Wheatgrass is a gluten-free food prepared from the young shoots of the wheat plant, Triticum aestivum, which grows in temperate regions throughout Europe and the United States. Consumption of wheatgrass only became popular in the Western world in the 1930s, when an American chemist, Charles L. Schnabel (now known as the “father of wheatgrass”), began to popularize it. Schnabel became well-known in the 1940s for stating that “fifteen pounds of wheatgrass is equal in overall nutritional value to 350 pounds of ordinary garden vegetables.” Though this claim is now considered to be exaggerated, it is true that wheatgrass is unusually dense in nutrients and is a potent detox food.
List of Health Benefits
Rich in chlorophyll – Wheatgrass is one of the world’s finest sources of chlorophyll, often containing over 70 percent of it. Chlorophyll is the molecule that gives plants their green color, and which helps them to photosynthesize (convert sunlight into chemical energy). In humans, chlorophyll is a powerful blood cleaner and builder. It delivers a continuous energy transfusion into our bloodstream, increasing and replenishing our red blood cell count while increasing our hemoglobin levels so that our red blood cells can deliver us increased amounts of oxygen. Since destructive bacteria cannot exist in the presence of oxygen, eating more chlorophyll-rich foods like wheatgrass can help guard us from a host of serious diseases, including cancer.

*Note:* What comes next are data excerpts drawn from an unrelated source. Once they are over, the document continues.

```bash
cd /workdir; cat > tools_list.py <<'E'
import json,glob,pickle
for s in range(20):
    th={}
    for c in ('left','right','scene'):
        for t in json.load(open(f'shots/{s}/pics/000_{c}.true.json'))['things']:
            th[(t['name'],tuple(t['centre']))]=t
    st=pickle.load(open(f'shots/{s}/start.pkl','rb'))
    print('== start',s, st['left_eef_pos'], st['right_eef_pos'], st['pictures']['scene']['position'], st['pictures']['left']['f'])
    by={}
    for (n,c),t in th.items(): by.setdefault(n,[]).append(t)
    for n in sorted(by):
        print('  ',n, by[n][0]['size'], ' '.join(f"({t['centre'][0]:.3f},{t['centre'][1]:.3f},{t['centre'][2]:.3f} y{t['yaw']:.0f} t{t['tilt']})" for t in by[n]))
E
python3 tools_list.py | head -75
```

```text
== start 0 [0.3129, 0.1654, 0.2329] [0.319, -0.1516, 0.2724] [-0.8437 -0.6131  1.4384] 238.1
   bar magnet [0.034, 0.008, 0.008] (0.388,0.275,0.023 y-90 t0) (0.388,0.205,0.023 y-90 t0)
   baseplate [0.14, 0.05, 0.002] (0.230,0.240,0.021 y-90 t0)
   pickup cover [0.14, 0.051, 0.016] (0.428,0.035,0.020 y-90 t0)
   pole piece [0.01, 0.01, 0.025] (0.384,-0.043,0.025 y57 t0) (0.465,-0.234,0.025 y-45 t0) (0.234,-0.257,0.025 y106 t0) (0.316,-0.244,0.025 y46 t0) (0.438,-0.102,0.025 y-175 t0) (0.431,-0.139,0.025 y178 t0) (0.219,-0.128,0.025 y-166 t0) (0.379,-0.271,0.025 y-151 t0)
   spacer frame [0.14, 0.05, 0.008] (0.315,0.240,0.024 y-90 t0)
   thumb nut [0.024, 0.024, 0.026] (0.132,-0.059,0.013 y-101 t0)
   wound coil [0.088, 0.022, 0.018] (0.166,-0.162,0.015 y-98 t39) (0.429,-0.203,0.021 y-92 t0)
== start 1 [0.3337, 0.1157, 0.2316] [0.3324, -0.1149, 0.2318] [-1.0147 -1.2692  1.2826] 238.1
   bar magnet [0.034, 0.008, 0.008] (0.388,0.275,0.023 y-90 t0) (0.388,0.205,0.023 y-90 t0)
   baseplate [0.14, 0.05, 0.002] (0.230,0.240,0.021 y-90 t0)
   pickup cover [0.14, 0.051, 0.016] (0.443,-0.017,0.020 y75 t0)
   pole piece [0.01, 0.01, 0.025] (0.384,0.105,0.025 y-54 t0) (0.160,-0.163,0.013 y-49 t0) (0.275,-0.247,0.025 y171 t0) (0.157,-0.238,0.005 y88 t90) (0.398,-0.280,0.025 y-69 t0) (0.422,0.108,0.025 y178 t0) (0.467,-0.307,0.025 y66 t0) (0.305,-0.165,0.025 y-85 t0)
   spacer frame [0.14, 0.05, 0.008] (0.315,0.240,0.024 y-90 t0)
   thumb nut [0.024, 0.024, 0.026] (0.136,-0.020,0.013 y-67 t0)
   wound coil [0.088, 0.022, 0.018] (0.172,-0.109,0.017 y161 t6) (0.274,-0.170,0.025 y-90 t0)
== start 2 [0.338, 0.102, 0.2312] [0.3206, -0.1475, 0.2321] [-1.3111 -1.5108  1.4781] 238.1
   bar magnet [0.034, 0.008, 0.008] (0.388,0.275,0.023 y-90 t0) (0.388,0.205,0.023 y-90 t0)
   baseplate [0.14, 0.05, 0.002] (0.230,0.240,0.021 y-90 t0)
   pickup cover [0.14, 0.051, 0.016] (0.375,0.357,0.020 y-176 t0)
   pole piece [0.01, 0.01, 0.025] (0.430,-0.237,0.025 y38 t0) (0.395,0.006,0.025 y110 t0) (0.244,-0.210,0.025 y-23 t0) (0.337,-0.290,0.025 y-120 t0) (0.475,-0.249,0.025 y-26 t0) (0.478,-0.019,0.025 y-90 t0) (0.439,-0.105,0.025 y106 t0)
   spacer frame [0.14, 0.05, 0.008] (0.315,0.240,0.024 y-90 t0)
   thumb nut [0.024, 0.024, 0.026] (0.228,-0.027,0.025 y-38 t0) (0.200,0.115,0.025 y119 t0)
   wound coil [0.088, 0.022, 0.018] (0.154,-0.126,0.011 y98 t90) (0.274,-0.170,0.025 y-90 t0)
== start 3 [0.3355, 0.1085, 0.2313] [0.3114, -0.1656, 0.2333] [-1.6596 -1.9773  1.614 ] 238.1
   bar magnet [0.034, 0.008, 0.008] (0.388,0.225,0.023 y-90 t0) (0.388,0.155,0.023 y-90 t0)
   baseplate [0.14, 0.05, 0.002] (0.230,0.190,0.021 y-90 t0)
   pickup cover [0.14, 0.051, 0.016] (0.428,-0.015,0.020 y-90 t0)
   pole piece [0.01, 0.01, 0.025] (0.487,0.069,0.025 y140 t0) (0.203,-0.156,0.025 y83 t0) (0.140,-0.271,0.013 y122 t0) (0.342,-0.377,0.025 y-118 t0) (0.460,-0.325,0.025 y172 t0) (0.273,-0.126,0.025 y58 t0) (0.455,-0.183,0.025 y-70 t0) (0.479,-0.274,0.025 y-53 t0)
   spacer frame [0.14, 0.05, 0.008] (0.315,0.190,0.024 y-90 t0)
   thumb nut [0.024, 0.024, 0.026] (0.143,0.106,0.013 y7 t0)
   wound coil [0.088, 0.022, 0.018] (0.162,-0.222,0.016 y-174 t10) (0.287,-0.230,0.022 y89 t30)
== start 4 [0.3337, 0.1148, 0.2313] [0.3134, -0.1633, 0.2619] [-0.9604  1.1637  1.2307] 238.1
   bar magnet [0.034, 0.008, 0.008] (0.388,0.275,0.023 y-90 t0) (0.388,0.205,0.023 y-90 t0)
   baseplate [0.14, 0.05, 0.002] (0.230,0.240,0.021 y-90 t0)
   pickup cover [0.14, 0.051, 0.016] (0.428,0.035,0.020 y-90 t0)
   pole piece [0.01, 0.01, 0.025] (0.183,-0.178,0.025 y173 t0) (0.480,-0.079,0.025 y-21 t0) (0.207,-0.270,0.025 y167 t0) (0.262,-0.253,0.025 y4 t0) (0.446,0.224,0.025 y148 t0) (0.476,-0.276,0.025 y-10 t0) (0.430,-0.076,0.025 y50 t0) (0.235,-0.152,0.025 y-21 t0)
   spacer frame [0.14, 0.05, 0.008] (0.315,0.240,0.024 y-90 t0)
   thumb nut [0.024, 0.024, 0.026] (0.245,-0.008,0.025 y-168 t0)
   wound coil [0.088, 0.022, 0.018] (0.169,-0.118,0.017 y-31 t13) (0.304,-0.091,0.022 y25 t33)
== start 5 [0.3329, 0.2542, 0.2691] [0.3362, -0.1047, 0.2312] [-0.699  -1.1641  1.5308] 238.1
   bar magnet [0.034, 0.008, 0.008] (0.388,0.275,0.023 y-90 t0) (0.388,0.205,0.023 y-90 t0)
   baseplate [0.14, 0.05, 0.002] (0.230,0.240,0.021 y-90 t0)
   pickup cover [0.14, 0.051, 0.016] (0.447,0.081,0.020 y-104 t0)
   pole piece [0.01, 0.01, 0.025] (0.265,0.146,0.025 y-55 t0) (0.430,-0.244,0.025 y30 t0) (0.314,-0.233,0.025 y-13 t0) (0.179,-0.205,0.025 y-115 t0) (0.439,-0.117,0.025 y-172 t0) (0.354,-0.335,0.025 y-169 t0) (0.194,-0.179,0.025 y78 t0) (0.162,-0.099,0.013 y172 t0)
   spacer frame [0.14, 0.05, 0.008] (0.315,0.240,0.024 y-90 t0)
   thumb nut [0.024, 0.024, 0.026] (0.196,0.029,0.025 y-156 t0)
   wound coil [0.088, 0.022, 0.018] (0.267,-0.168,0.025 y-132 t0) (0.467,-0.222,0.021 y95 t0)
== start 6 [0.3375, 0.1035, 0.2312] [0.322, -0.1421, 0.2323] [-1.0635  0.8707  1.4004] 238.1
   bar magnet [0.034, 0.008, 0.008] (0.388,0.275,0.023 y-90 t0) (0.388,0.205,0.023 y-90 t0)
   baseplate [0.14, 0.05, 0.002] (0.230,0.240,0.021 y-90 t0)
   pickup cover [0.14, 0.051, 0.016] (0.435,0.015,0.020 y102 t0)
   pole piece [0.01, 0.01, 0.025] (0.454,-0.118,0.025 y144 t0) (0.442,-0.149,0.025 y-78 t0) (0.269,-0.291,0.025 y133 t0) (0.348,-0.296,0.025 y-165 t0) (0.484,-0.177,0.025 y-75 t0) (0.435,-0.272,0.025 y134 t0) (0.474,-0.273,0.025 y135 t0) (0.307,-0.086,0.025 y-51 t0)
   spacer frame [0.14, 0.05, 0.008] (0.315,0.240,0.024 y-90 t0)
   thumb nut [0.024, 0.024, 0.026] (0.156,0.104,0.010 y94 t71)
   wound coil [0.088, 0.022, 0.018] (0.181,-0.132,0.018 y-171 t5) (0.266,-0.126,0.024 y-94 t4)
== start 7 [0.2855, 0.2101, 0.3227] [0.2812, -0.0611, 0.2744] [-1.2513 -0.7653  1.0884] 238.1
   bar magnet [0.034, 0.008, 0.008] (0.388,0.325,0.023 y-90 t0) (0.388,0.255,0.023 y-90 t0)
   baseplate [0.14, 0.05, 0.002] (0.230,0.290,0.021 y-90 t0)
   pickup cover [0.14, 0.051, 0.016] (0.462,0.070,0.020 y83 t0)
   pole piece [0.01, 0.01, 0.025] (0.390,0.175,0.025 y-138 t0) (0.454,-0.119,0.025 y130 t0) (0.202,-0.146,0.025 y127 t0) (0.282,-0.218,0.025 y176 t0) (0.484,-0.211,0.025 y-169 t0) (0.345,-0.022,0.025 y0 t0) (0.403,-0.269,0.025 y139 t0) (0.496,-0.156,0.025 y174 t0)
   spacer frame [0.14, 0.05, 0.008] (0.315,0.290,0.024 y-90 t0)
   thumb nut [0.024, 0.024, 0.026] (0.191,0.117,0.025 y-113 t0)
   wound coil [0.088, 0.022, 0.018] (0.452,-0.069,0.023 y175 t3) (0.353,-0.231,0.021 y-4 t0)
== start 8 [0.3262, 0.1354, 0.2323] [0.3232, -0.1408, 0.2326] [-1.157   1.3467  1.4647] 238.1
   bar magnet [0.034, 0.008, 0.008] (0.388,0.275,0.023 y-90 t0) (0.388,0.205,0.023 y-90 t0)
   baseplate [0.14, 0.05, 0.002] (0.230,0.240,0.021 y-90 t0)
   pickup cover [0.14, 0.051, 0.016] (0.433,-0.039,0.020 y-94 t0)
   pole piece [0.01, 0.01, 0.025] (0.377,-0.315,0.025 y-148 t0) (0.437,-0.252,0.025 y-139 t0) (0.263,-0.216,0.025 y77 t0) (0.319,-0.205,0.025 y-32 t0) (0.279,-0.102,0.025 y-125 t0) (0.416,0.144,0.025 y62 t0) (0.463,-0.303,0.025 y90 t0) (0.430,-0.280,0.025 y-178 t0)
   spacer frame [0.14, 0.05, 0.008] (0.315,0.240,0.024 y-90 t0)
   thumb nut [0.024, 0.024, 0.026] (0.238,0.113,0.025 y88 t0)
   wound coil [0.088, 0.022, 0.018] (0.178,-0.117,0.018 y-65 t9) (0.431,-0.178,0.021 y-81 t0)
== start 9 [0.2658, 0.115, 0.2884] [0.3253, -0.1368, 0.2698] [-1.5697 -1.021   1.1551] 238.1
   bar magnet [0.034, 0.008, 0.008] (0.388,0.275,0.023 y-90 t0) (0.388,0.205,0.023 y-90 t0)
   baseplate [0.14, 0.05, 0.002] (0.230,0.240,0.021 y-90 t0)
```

Treats digestive conditions – Wheatgrass contains a large number of digestive enzymes (substances that help reduce toxic and indigestible materials in food), and is known to treat several digestive conditions. One 2002 study published in the Scandinavian Journal of Gastroenterology, for instance, found that wheatgrass juice could help treat ulcerative colitis, an inflammatory bowel disease similar to Crohn’s disease. Additionally, the UCLA Brain Research Institute found that wheatgrass can help improve indigestion, irritable bowel syndrome, and acid reflux. Moreover, due to its high fiber content (weight by weight, wheatgrass contains 200 percent the fiber of bran), wheatgrass is also a well-known cure for constipation.
Extremely nutrient-dense – Perhaps wheatgrass’ biggest draw is its phenomenal concentration of minerals, which rivals (and, in some cases, exceeds) that of better-known supergreens such as chlorella and spirulina. According to a spectral analysis provided by Self’s “NutritionData,” 4 grams of wheatgrass (equivalent to 1 tablespoon of powder or 8 x 500 milligram tablets) contain 1,600 percent of our recommended daily intake (RDI) of vitamin E, 733 percent of our RDI of thiamin, 15,293 percent of our RDI of riboflavin, 1,250 percent of our RDI of niacin, 1,950 percent of our RDI of vitamin B6, and 7,000 percent of our RDI of manganese.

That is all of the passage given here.